— из “Трактата о волшебном народе Эйона и Ксанда” — Нет! — барменша швырнула монету на мокрый засаленный прилавок и удалилась.
Мэтт Тинрайт хотел, чтобы женщина взяла её, но не мог не признать некоторой двойственности своих чувств. Это были его последние деньги, единственный серебряный осётр, и то взятый взаймы (вместе с тремя другими, которые он уже истратил за прошедшие две недели) у старого Пазла — ценою героического умасливания: подвига лести, искусного превозношения и откровенного нытья, коий будут воспевать в веках все профессиональные попрошайки. Не то чтобы Тинрайт уж очень преувеличивал, описывая Пазлу причины, должные заставить того вынуть монеты из вонючего мешочка, который шут хранил в башмаке: поэт действительно нуждался в деньгах, и это был действительно вопрос жизни и смерти.
— Пожалуйста, Бриджид, — взмолился он негромко, когда барменша вновь прошествовала мимо. В это время дня в “Колыбели поэта” людей было немного, а те, кто всё же сидел здесь, без сомнений, ни за что бы не отличили голосов извне от голосов внутри головы, но вопрос был не из тех, что следовало обсуждать во всеуслышание. — Пожалуйста. Мне больше некому помочь.
— А мне плевать, — женщина остановилась перед поэтом, уперев руки в боки и наклонившись вперёд, так что лицо её оказалось всего на расстоянии ладони от его лица. При других обстоятельствах Мэтт непременно бы отвлёкся на грудь, изрядно обнажившуюся в этой позе, но даже самые сильные его инстинкты увяли под гнётом страха перед грандиозной ответственностью. — Мои братья помогли тебе вытащить её из комнат, а я помогла тебе доставить её на новое место — я даже несла эту чванливую корову, когда ты сбежал, обмочив панталоны.
— Абсолютная ложь, — запротестовал он и понизил голос, — мне пришлось уйти и отвлечь тех людей. Это же были священники-клерики из замковой счётной палаты. Они — люди здравомыслящие и сразу бы учуяли неладное.
Тинрайт вспомнил тот жуткий миг, когда услышал их, идущих по проулку, в то время как он и подавальщица перетаскивали оглушённую, босую Элан м'Кори в арендованную и приготовленную им для неё комнату близ Лагуны скиммеров. Это было даже страшнее, чем в тот раз, когда он решил, что Авин Броун намерен его казнить: тогда поэт не понимал, в чём его вина, но сейчас Тинрайт помогал молодой аристократке отравиться — хоть и не позволил ей в самом деле достичь своей цели. А теперь ему приходилось прятать выздоравливающую Элан от Хендона Толли и остальных. За чем его почти поймали с поличным — и по правде говоря, хотя он бы ни за что не признался в этом Бриджид, его одежда почти дошла до описанного состояния.
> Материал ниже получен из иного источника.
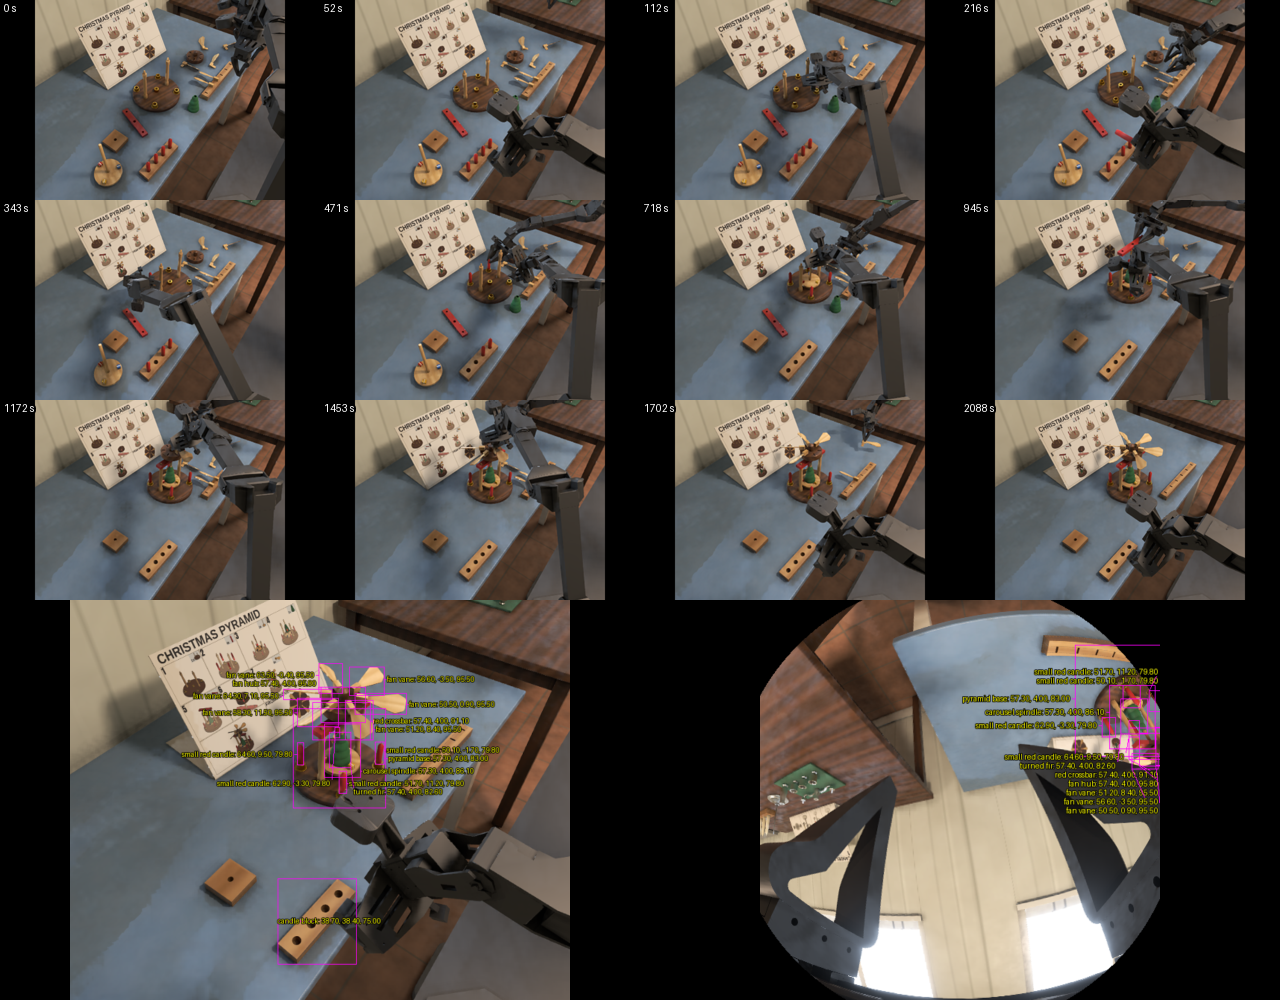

— Знаешь, Мэтти, это забавно, но мне всё ещё нет до тебя никакого дела, — Бриджид отбросила назад вьющиеся волосы. — Мне больше не интересны твои беды. Я нашла себе нового мужчину — и у него есть деньги. Не те скудные гроши, что у тебя и у того жалкого старого сморчка, у которого ты их клянчишь, а хорошее содержание. У него есть дом в Оскасле, и лавка, и справная одежда, и трость с рукоятью из настоящего китового зуба…
— И жена дома? — добавил Тинрайт не слишком приветливо.
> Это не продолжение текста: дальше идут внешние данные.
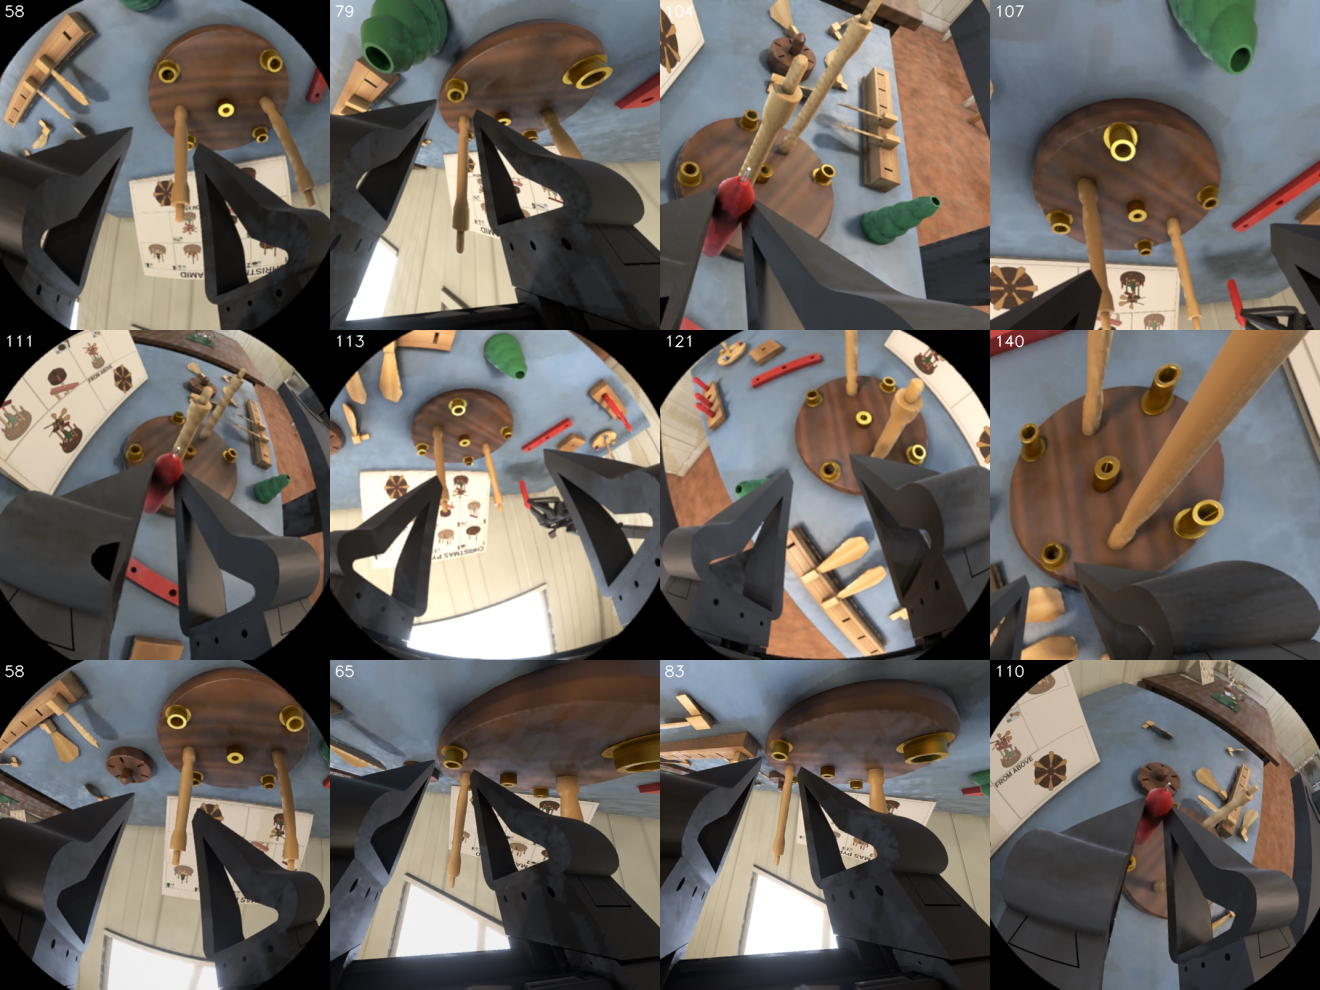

— И что с того? Ворчливая старая корова — он сам мне сказал. Он поселит меня в моём собственном доме, и мне больше не придётся жить в этом проклятом месте и позволять Конари лапать меня за сиськи только чтоб заработать на еду.
— Но Бриджид, я влип по уши!
— И кто тебя в это втравил, Мэтт Тинрайт? Ты сам. И кто теперь должен тебя вытаскивать? Тот же самый человек. Усвой этот урок — и ты на полпути к тому, чтобы стать мужчиной, а не мальчишкой и дураком.
Она повернулась и быстро пошла прочь, но через несколько шагов остановилась и обернулась. Её лицо несколько смягчилось.
— Я не желаю тебе зла, Мэтти. У нас с тобой были свои радости, и парень ты, в общем-то, неплохой. Но нельзя построить дом на воде. Тебе нужно место для опоры.